Although some of the neurometabolic differences are very subtle between the p15 and p21 BDL rats, p15 BDL rats were visually sicker than p21 BDL rats and performed less well on behavioural tests. While their motor activity was similar when compared to their shams (in contrast to p21 BDL rats), p15 BDL rats showed significantly increased latency to enter the centre of Open Field arena during the test. Indeed, this difference in the decrease of motor activity in p21 BDL rats and decrease in the exploratory behavioural in p15 BDL may simply be related to behavioural development. Exploratory activity dominates over locomotor activity between p20 and p30 and they interchange afterwards (Bâ and Seri 1995). Our behavioural tests are performed at p30, but p15 BDL rats were developing CLD during the window of the development of exploratory behaviour what might have affected this feature in p15 BDL rats more than in p21 BDL rats.

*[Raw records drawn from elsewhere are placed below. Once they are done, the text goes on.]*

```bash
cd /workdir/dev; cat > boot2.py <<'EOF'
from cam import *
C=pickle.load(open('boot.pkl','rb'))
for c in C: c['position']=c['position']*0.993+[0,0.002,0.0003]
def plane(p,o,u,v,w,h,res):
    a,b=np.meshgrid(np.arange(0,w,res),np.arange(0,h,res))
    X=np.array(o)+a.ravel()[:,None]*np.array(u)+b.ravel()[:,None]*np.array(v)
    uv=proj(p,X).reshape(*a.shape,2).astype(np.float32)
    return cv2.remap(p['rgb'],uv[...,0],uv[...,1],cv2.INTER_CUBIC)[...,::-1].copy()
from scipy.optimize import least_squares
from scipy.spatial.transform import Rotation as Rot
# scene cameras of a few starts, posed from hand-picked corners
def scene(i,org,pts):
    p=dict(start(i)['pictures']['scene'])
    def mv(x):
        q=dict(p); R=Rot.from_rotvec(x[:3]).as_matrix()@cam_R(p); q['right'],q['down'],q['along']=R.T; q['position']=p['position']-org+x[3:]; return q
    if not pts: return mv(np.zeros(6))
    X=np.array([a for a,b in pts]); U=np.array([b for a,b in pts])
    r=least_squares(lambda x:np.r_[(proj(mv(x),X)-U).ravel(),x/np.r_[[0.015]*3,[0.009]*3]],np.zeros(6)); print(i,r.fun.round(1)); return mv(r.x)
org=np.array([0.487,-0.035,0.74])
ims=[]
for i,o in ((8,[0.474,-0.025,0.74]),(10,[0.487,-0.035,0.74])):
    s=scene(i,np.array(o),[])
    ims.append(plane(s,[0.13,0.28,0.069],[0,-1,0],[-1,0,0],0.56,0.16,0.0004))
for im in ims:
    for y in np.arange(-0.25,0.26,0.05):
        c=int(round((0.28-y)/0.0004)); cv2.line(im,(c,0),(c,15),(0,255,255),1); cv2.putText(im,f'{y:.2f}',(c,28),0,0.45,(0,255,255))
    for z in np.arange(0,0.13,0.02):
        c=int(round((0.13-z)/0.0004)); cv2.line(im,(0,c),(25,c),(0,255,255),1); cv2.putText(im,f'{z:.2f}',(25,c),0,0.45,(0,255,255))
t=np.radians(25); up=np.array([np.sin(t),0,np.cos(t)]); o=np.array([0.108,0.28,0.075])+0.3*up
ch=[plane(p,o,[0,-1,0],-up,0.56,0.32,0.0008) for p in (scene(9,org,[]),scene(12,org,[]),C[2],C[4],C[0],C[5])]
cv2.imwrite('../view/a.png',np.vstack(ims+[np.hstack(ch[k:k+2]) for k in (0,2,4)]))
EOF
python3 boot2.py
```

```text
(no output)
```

It is important to note that the goal of this study was to analyze the neurometabolic response of the brain to CLD depending on the time/age of the disease onset. Therefore, the animals were always scanned at the same timepoint during disease development (i.e. 2, 4 and 6 weeks after BDL surgery). However, this approach did not allow a direct comparison of the animals at the same age, meaning that p15 BDL operated rats are at p29 (p43, p57) at week 2 (4, 6) after surgery while p21 BDL operated rats are at p35 (p49, p63) at week 2 (4, 6) after surgery.


In conclusion, we showed that the neurometabolic changes of rats that developed CLD at p15 display many similarities with p21 BDL rats and even adult rats, for example in the osmoregulatory response to CLD. There are however a few notable differences such as a less rapid increase in Gln and decrease in tCho, Asc concentrations; and a more significant and earlier Lac increase and GSH decrease. Importantly, Gln concentrations were slightly higher in p15 rats at the end of the study. Effect of the disease on the concentrations of neurotransmitters was minor in p15 BDL rats. These findings offer tentative pointers as to which neurodevelopmental processes may be impacted. Ultimately it is the fine balance of how osmotic shifts and molecular fluxes impact membrane formation, neuro- and synaptogenesis, as well as the proliferation and differentiation of other cell types which will lead to the behavioral or neurological or neurocognitive phenotype. Here we compared neurometabolic changes between p15 and p21 BDL rats in the hippocampus. Knowing that brain regions are enriched in different molecules to perform their different functions, it seems reasonable to extrapolate that different brain regions will respond differently to the metabolic insults of CLD not just longitudinally but also spatially, something important to explore if we are to progress in our understanding of the vast phenotypic spectrum of type C HE.